Foley & Lardner LLP in their October 2022 white paper presciently observed, “For decades the traditional model in the automotive industry has been lean, just-in-time (JIT) inventory management, as suppliers and OEMs alike maintain only minimal levels of inventory. This is an incredibly efficient model — as long as everything is running smoothly and on time. However, as the pandemic and supply chain issues have laid bare over the last two years, once all of the proverbial “fat” has been stripped out of the system, there is nothing left to cushion a blow.” Read AJOT Ro/Ro edition for further explanation [May 16 Issue 741 “Bumps in the Road for Automakers in 2022”]
In recent years, auto processors and other parties in the auto supply chain because of the uneven supply chain have had to build in additional storage, adding acreage to enable them to “stockpile” autos – sometimes because of the parts shortage but also to handle vehicle delivery surges. This is anathema to JIT logistics.
And there are other factors influencing a rethink of the auto supply chain. As the parts shortage so aptly illustrated, a dependence on importing parts from other countries comes with risk…a risk that might outweigh the cost benefits.
Lockouts, shutdowns, delays, higher freight costs, and attendant dislocations associated with supply chain disruptions are now unignorable features of the logistics equation. In this new post-pandemic world, lean inventory might well be an unaffordable luxury item in the auto supply chain.
Will the Auto Industry Roll Out a Better 2023?

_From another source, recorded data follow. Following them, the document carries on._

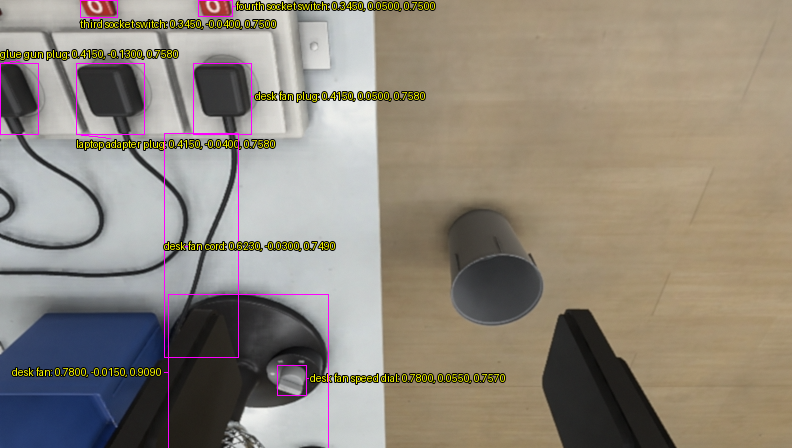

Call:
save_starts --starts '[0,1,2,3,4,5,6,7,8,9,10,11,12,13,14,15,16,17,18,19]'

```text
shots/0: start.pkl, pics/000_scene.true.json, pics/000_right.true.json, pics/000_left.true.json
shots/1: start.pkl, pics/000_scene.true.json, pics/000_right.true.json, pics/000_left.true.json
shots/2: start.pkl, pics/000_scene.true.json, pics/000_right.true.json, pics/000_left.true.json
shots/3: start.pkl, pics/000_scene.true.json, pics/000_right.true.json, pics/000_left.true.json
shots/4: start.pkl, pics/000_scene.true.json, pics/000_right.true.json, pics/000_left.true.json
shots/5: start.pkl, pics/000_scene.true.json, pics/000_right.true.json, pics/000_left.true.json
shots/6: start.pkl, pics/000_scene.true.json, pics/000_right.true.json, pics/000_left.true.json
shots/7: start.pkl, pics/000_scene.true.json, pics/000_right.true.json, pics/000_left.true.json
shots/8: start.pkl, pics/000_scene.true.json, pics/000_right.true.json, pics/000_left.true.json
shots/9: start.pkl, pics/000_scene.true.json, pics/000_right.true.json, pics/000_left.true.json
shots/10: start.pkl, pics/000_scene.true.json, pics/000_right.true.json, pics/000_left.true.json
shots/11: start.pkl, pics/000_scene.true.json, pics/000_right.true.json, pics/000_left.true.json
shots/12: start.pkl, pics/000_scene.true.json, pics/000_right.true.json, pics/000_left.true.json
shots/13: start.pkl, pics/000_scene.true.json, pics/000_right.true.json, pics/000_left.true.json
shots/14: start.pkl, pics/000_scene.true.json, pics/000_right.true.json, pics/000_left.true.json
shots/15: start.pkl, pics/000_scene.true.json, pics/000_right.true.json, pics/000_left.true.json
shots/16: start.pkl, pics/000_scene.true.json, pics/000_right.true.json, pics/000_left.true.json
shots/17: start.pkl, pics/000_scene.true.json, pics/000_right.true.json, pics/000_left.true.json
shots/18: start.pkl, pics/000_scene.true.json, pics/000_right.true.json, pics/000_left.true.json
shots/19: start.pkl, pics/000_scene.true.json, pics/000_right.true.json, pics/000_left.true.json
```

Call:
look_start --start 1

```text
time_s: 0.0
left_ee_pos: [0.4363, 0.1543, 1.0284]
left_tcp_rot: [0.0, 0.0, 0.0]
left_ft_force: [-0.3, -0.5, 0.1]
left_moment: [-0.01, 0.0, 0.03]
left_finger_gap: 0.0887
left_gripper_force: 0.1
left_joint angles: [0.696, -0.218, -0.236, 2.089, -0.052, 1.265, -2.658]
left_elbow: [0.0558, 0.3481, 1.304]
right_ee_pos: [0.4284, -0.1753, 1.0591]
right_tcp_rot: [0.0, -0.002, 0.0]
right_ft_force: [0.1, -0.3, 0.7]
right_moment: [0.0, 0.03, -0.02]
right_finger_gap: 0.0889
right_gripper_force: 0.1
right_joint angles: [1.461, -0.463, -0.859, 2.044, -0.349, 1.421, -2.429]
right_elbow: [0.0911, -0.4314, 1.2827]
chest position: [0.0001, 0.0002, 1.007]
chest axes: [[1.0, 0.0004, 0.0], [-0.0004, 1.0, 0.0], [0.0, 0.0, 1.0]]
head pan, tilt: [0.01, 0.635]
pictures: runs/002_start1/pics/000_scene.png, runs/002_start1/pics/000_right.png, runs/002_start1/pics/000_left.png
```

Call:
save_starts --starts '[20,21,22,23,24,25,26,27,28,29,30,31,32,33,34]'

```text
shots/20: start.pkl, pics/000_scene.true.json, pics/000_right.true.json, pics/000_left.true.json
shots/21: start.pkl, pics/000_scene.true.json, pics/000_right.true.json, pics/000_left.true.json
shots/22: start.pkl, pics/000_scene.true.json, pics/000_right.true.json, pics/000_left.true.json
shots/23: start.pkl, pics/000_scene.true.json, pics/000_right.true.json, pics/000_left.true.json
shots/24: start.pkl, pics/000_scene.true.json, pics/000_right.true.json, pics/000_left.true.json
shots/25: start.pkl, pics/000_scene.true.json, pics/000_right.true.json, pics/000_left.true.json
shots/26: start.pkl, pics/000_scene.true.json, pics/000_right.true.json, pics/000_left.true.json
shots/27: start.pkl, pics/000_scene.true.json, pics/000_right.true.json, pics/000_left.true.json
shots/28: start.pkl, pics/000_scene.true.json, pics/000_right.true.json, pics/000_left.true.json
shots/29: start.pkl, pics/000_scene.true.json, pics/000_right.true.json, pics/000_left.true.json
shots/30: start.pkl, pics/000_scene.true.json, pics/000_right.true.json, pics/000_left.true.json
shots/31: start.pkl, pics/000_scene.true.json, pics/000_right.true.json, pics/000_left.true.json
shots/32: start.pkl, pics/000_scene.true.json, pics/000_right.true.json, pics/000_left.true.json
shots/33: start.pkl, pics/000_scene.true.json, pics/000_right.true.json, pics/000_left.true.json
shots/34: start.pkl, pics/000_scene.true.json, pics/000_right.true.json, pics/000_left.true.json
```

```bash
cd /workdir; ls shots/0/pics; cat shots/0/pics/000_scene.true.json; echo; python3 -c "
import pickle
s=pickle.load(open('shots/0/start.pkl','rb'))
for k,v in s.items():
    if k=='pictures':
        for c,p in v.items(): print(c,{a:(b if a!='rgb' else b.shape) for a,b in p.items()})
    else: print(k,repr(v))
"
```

Most analysts are predicting a better 2023. The general feeling is that demand for new vehicles is still running strong. But there are a number of caveats on what a better 2023 might actually look like. Will it be a return to pre-COVID levels – something approaching 17 million units? Inflation and a weaker economy both in the U.S. and abroad exacerbated by the ongoing Russia-Ukraine War, and China’s friction with the West are mitigating factors to a robust forecast.
Nonetheless, EVs (Electric Vehicles) and hybrids continue to sell well, and a new auto supply chain is emerging around EV manufacturing. Battery production is being located near EV manufacturing facilities and there is a new emphasis on near or onshoring sourcing of parts, particularly microchips. With Canada and Mexico already being the top auto parts supplier for the U.S., the short sea could become a major feature of the emerging auto-supply chain.
So, will the auto industry roll out a better 2023? At the moment the auto industry seems to be spinning along in that direction. But as the challenges in 2022 demonstrated, the way to full recovery could be a long and winding road.